The host can request the runtime to abort processing the current batch by sending the RuntimeAbortRequest message. The request does not take any arguments. In case the response does not indicate an error the abort is deemed successful by the host.

In case the runtime does not reply quickly enough the host may terminate the runtime and start a new instance.

Extensions

RHP provides a way for runtimes to support custom protocol extensions by utilizing the RuntimeLocalRPCCallRequest and RuntimeLocalRPCCallResponse messages.

Runtime-to-host

The following section describes the calls that a runtime can make to request processing from the host (or the wider distributed network on host's behalf).

EnclaveRPC to Remote Endpoints

Read-only Runtime Storage Access

The host exposes the MKVS read syncer interface (via the HostStorageSyncRequest message) to enable runtimes read-only access to global runtime storage.

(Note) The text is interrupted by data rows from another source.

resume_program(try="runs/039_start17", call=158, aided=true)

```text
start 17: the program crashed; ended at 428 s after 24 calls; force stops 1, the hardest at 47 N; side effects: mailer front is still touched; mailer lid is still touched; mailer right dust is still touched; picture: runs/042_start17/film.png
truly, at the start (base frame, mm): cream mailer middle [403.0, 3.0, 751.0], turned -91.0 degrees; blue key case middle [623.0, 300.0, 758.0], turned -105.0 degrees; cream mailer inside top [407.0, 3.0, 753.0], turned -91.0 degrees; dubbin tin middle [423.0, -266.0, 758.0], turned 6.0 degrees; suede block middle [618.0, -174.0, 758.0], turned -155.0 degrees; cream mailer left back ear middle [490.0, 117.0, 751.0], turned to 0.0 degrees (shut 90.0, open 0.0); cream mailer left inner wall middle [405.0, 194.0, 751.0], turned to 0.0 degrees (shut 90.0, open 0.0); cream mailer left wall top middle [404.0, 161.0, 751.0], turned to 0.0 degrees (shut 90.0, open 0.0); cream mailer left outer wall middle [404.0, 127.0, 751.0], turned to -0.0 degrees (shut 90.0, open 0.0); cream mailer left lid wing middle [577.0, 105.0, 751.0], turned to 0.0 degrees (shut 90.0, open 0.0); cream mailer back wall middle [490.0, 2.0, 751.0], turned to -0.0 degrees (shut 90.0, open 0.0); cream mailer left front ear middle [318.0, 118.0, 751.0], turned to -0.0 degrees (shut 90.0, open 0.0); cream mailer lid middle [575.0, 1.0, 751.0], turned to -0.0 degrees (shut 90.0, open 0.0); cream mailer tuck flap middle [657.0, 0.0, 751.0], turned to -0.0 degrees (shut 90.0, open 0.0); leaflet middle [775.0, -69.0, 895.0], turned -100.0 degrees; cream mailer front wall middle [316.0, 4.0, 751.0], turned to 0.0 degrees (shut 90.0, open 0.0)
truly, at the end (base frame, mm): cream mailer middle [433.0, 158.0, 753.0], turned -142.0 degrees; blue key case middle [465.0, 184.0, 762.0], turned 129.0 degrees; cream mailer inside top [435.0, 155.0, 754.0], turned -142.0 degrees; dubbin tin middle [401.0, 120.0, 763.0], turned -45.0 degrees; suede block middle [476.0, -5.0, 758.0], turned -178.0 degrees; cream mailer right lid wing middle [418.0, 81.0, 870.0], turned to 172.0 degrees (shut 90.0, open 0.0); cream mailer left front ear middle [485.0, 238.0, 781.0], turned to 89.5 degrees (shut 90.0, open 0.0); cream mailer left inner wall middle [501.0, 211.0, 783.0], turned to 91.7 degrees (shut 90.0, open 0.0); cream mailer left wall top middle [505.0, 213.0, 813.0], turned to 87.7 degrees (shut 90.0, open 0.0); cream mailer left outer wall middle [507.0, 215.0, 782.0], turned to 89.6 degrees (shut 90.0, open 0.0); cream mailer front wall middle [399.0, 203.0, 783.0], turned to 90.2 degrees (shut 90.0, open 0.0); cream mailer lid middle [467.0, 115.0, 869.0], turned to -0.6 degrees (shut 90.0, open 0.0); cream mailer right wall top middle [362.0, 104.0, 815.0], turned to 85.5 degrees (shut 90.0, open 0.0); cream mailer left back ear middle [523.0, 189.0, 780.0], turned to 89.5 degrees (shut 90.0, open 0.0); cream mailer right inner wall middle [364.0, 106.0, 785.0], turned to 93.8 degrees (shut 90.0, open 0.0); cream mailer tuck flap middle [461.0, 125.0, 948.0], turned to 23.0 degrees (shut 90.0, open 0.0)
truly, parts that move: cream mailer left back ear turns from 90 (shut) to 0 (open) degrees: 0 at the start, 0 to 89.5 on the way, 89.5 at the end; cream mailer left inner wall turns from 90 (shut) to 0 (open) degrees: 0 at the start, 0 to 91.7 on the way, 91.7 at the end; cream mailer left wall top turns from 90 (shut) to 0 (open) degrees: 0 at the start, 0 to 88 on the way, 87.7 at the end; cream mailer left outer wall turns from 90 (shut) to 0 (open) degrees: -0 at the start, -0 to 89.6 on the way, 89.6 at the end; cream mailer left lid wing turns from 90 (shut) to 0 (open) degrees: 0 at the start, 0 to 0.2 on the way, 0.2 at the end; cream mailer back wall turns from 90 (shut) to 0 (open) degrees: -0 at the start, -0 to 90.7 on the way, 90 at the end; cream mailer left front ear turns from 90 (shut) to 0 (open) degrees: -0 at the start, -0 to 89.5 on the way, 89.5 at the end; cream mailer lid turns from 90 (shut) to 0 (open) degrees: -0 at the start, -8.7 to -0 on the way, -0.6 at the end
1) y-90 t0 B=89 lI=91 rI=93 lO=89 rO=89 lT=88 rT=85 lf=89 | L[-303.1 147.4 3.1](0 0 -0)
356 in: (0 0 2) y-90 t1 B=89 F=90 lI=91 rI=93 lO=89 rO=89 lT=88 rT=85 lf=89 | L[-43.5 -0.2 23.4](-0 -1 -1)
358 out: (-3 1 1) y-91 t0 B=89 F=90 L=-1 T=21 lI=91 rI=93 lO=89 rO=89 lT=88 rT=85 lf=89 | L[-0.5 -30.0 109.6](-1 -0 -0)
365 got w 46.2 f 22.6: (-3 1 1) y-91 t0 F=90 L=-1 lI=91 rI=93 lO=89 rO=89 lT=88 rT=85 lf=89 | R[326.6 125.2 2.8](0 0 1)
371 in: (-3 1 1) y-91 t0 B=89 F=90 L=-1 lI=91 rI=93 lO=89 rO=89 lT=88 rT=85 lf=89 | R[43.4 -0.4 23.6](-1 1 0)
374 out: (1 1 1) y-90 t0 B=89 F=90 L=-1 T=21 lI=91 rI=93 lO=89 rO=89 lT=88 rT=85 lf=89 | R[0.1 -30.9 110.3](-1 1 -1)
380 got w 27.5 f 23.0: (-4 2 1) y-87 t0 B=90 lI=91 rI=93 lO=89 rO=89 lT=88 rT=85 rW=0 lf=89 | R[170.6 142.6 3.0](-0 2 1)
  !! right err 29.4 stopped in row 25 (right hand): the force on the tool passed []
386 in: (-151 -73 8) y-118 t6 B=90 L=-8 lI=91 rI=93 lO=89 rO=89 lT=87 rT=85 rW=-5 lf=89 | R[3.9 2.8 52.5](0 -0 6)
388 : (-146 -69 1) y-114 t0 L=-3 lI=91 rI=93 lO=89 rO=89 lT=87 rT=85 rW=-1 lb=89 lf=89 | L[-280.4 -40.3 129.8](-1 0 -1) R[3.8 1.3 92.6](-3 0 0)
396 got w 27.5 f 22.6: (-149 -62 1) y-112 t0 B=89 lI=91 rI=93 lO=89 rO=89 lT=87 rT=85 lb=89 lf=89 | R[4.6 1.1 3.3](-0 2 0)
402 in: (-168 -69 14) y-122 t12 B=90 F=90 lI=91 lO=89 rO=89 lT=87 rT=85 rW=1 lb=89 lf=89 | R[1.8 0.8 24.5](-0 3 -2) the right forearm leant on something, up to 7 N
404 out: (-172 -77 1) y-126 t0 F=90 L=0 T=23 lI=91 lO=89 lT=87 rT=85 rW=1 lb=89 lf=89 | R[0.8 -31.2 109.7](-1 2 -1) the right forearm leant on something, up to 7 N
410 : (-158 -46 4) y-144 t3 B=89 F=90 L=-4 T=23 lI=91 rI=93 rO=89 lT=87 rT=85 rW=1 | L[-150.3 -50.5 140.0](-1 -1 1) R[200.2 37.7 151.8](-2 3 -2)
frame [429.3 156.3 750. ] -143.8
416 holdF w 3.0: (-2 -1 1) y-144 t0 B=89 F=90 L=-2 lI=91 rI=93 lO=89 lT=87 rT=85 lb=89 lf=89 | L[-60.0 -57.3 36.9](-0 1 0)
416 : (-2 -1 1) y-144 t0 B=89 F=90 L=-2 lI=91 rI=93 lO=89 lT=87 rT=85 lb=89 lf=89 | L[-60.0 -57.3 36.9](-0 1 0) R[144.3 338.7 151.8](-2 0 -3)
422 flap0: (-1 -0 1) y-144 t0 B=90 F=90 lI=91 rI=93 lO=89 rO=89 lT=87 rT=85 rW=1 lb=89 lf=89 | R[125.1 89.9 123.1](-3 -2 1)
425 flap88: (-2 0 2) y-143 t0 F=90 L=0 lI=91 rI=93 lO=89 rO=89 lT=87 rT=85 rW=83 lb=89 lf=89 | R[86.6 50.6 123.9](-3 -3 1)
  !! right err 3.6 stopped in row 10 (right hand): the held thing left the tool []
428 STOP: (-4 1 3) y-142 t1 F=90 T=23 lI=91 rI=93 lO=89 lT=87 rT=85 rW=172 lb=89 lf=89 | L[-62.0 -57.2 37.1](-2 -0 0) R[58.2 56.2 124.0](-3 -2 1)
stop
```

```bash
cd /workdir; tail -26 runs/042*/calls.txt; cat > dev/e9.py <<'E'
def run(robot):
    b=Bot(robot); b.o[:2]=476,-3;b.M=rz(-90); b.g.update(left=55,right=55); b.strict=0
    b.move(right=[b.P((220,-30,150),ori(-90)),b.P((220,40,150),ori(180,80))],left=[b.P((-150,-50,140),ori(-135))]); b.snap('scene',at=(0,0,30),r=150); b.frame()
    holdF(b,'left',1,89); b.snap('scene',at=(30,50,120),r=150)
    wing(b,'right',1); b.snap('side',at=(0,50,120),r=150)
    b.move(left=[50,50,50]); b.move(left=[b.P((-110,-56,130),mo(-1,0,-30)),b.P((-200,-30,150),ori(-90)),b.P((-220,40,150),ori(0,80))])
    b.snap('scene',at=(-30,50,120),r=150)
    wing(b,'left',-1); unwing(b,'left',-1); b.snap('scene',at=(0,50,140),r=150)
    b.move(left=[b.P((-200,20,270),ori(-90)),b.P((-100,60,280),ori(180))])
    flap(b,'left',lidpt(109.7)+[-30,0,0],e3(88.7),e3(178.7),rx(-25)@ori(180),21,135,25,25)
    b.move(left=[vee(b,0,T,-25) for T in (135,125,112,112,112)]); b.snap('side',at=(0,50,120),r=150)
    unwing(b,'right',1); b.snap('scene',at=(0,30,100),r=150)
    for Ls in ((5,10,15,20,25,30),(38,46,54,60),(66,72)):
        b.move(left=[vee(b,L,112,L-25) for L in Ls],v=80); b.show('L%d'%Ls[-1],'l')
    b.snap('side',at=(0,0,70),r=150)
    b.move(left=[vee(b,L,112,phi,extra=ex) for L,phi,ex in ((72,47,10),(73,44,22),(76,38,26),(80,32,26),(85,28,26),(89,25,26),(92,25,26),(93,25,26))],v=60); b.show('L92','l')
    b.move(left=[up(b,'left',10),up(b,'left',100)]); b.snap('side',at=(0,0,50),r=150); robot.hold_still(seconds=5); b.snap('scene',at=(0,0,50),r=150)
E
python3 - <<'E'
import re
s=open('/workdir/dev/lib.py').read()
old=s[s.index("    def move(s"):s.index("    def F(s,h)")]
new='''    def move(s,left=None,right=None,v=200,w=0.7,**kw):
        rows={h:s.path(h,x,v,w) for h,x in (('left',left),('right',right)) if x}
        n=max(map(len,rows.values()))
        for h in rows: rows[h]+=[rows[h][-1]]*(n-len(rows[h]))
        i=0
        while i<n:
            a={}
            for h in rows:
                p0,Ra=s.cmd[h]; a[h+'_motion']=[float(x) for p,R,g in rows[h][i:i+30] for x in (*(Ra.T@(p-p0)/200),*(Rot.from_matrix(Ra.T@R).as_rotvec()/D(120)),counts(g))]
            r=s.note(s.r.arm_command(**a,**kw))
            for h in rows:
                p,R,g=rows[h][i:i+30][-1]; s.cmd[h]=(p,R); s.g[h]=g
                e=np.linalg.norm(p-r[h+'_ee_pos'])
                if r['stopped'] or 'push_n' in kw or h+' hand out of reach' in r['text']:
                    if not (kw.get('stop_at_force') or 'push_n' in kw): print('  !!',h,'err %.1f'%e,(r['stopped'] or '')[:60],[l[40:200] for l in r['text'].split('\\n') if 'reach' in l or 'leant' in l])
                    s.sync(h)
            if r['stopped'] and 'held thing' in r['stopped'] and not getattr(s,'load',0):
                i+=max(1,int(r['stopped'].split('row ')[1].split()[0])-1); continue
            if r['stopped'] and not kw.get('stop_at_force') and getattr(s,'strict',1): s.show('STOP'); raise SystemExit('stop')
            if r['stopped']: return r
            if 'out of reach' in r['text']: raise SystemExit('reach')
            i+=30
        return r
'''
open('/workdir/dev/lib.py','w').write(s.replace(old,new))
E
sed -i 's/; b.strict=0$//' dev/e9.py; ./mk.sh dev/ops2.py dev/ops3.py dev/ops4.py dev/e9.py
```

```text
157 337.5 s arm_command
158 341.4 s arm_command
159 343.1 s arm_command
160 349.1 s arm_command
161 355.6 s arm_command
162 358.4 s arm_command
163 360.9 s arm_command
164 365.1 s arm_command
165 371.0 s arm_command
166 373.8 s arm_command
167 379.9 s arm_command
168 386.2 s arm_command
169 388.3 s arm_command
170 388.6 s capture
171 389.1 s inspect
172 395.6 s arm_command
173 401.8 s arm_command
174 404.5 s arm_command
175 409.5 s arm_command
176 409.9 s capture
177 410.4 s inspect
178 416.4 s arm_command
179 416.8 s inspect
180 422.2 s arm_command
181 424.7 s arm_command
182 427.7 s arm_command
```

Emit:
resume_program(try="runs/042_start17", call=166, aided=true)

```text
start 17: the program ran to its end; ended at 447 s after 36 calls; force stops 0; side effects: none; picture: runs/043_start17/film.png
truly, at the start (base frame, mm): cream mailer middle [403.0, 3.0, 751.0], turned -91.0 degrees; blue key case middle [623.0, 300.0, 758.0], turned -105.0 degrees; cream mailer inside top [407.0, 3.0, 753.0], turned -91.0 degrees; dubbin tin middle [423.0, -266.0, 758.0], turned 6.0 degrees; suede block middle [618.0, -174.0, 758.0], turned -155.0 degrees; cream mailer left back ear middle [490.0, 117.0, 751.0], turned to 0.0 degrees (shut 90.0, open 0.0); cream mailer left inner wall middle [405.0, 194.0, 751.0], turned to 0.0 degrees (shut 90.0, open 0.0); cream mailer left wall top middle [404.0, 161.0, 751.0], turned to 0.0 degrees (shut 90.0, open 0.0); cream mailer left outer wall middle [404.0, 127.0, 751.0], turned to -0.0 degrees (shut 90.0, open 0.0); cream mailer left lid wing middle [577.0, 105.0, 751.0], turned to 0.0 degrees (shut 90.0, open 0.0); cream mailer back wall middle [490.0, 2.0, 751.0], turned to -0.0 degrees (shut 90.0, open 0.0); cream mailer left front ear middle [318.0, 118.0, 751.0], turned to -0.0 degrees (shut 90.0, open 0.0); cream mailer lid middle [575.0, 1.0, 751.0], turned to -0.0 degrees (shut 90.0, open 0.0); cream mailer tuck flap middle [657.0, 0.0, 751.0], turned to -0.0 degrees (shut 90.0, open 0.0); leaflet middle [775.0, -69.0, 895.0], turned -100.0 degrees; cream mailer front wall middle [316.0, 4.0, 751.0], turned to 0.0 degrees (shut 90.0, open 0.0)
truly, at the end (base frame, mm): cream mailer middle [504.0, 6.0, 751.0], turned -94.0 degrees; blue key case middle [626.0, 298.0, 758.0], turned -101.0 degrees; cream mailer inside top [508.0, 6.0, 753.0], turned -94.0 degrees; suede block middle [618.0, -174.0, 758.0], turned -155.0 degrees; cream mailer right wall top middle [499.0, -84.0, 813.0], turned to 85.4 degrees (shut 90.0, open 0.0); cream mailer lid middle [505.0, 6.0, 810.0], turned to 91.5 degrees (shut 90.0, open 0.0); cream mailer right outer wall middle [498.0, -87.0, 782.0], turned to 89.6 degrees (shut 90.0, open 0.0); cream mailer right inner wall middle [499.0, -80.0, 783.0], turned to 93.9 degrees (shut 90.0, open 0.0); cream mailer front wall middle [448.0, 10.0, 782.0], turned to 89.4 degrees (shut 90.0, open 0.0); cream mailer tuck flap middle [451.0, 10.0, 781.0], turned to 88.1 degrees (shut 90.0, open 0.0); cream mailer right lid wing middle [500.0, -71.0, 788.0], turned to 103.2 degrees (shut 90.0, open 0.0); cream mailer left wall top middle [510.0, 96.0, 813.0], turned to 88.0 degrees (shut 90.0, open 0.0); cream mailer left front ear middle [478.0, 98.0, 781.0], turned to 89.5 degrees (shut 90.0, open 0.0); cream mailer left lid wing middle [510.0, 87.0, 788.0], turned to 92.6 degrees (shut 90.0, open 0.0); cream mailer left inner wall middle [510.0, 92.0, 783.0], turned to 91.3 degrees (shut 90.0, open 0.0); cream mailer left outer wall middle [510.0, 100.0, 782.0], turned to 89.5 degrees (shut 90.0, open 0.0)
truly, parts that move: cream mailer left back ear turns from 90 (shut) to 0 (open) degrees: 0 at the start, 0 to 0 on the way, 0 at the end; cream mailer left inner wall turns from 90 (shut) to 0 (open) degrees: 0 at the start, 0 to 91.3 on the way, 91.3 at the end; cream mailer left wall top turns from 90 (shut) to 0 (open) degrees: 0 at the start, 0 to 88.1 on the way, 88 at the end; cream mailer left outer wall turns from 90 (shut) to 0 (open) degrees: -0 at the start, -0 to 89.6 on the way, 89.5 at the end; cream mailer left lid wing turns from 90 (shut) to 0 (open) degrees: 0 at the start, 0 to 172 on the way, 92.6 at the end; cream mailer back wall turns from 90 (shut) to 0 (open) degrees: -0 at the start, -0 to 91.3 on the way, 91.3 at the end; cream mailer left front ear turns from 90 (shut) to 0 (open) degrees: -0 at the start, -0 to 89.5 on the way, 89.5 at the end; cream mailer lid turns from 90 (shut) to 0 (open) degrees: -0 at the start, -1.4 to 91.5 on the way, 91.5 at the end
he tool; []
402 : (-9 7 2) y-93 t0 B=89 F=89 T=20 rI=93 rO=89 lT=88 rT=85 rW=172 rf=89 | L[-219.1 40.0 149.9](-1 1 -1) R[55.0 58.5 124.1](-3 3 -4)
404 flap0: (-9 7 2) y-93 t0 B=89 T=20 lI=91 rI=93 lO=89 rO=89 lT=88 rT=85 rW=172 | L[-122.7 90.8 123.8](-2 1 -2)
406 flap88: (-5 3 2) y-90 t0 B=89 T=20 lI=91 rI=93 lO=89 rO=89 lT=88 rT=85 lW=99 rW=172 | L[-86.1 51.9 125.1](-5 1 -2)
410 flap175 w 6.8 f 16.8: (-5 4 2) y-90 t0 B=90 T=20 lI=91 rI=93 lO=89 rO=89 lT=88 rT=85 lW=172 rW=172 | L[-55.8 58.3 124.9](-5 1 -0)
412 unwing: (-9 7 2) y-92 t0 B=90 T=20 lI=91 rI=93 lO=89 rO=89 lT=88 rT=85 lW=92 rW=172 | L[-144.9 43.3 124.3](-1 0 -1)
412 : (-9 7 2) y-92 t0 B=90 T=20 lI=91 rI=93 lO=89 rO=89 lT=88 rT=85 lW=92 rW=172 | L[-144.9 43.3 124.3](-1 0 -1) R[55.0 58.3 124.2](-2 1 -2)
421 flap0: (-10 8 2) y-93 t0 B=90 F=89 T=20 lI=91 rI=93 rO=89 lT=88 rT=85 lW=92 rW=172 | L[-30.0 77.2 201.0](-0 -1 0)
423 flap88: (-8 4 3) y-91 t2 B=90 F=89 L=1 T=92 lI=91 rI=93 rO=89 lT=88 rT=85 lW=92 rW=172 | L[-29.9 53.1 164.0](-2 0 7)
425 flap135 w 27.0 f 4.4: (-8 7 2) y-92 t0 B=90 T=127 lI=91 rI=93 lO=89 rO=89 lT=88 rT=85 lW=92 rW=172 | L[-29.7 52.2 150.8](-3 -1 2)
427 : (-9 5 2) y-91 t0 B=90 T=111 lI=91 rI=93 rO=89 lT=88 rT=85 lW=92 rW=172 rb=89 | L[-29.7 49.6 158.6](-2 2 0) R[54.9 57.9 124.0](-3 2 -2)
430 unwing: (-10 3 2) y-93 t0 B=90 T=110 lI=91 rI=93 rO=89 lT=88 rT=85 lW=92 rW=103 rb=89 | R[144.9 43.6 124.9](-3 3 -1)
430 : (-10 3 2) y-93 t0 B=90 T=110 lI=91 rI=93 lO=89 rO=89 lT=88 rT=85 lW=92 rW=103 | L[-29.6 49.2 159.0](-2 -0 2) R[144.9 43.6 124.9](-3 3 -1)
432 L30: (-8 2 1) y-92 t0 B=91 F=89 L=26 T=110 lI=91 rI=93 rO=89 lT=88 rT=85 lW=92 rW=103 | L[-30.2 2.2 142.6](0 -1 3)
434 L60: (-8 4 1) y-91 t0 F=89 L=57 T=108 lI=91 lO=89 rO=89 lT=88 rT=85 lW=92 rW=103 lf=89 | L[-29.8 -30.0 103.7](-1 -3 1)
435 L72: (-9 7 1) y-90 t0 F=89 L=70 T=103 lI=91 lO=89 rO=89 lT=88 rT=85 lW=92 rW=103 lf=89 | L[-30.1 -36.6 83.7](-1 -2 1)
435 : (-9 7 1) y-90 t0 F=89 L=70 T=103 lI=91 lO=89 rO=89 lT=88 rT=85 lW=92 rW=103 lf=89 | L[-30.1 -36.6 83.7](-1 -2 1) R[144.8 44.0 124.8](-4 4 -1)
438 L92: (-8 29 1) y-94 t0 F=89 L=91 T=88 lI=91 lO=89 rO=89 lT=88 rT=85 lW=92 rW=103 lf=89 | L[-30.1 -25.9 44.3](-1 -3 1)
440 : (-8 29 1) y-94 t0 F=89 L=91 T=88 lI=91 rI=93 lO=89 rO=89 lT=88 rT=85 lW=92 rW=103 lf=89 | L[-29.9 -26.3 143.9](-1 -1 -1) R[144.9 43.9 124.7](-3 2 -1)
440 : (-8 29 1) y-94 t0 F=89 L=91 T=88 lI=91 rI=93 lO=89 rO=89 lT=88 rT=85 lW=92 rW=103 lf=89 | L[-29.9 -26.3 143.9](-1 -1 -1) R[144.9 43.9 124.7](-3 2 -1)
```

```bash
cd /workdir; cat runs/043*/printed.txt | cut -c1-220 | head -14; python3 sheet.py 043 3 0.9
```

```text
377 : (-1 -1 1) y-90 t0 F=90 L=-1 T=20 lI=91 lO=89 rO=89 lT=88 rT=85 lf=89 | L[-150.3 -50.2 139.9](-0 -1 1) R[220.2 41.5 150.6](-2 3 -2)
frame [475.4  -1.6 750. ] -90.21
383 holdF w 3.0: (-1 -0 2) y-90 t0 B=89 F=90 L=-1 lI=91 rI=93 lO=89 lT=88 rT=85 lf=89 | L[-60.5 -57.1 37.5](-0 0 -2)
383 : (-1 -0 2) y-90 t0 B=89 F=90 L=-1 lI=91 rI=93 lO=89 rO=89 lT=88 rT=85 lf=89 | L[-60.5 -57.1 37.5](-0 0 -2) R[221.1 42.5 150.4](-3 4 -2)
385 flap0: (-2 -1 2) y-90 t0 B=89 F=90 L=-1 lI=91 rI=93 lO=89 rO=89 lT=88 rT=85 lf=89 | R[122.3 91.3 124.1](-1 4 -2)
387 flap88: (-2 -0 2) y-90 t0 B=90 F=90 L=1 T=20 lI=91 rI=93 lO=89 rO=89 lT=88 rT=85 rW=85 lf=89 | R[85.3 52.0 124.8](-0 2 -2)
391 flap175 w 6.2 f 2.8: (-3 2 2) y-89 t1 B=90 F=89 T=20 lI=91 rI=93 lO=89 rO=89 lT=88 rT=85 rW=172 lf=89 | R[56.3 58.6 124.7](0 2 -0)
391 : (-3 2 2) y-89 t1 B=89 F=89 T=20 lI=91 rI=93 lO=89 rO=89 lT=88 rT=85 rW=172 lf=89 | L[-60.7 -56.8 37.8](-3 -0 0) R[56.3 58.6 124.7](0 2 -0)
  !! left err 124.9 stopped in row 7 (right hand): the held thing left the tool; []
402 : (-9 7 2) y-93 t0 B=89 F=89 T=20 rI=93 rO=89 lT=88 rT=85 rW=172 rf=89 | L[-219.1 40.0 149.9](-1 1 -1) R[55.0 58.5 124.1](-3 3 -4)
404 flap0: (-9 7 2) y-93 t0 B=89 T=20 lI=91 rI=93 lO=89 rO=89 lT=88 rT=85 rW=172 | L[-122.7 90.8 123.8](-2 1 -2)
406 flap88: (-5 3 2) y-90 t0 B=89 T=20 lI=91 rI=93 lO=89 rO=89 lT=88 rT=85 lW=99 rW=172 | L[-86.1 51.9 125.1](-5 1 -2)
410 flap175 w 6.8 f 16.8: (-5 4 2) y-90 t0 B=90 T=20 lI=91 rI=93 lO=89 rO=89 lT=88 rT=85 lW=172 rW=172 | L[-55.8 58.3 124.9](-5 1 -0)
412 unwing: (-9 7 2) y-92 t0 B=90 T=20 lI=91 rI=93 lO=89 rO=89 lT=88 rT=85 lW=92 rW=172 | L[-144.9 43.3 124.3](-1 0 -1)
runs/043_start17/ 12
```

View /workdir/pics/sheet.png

Untrusted Local Storage Access

The host exposes a simple key-value local store that can be used by the runtime to store arbitrary instance-specific data. Note that if the runtime is running in a TEE this store must be treated as UNTRUSTED as the host may perform arbitrary attacks. The runtime should use TEE-specific sealing to ensure integrity and confidentiality of any stored data.

There are two local storage operations, namely get and set, exposed via HostLocalStorageGetRequest and HostLocalStorageSetRequest messages, respectively.